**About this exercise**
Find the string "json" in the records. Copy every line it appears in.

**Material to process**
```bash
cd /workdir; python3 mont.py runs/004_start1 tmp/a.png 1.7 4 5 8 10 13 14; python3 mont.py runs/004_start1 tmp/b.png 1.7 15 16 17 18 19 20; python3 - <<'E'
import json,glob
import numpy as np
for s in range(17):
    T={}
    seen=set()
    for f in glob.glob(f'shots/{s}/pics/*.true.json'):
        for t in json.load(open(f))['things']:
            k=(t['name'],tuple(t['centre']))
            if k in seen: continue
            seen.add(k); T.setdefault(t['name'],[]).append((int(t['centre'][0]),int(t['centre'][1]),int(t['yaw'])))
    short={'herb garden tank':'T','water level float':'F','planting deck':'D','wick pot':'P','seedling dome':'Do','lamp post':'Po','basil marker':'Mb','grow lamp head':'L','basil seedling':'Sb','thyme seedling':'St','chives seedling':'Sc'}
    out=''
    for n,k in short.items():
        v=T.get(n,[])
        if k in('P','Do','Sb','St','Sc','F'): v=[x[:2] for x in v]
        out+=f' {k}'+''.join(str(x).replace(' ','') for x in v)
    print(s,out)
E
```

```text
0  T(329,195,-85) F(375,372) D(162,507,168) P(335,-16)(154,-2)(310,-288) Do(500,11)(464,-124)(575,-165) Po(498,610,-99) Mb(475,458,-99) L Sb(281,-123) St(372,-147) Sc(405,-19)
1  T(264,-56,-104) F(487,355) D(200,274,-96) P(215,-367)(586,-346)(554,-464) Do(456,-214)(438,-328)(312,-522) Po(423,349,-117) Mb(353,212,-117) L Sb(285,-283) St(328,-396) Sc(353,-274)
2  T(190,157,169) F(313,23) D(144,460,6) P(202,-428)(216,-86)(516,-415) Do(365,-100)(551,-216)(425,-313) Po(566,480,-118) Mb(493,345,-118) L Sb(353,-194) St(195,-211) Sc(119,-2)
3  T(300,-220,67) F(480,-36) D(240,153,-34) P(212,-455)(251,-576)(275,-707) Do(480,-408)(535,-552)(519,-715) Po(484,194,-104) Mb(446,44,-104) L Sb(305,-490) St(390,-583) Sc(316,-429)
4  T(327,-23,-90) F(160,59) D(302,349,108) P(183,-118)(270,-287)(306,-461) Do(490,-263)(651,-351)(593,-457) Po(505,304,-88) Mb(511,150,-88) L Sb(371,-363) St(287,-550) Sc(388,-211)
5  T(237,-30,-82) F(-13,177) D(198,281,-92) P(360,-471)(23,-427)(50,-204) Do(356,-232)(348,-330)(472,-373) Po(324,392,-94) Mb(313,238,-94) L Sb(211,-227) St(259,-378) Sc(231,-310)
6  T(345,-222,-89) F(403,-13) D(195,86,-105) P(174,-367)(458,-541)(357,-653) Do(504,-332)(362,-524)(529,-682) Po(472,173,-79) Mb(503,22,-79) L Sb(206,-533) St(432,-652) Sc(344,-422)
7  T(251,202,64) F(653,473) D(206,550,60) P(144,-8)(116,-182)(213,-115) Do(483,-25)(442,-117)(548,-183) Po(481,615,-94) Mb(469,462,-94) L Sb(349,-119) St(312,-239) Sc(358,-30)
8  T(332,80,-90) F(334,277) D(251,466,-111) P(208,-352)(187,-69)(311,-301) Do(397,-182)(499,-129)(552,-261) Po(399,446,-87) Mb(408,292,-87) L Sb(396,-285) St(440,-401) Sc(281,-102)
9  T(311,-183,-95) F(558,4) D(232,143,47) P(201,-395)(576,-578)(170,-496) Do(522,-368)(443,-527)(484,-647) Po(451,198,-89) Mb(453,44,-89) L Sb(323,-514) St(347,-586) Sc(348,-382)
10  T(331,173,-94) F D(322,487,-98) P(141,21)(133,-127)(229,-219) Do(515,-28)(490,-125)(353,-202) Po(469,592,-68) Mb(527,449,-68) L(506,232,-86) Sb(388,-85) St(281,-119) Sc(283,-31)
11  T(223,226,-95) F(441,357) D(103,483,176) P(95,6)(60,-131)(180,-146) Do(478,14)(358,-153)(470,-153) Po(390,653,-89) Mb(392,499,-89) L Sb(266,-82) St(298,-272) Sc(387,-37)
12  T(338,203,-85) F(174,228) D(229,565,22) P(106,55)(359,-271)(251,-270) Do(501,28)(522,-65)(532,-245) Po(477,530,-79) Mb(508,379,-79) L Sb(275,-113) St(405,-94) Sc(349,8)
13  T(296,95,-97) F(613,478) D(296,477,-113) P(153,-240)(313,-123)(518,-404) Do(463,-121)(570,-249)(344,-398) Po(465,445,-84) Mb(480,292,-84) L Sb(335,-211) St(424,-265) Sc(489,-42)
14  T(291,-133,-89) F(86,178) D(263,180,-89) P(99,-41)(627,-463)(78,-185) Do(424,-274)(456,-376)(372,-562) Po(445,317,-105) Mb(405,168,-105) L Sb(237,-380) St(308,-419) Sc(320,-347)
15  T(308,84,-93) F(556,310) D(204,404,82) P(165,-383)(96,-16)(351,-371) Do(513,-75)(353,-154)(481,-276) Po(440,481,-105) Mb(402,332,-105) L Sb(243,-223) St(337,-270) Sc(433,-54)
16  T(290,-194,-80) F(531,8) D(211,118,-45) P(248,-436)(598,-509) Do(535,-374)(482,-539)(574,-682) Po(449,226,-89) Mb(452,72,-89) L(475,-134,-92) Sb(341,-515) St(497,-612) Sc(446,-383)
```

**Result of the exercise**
import json,glob
    for f in glob.glob(f'shots/{s}/pics/*.true.json'):
        for t in json.load(open(f))['things']:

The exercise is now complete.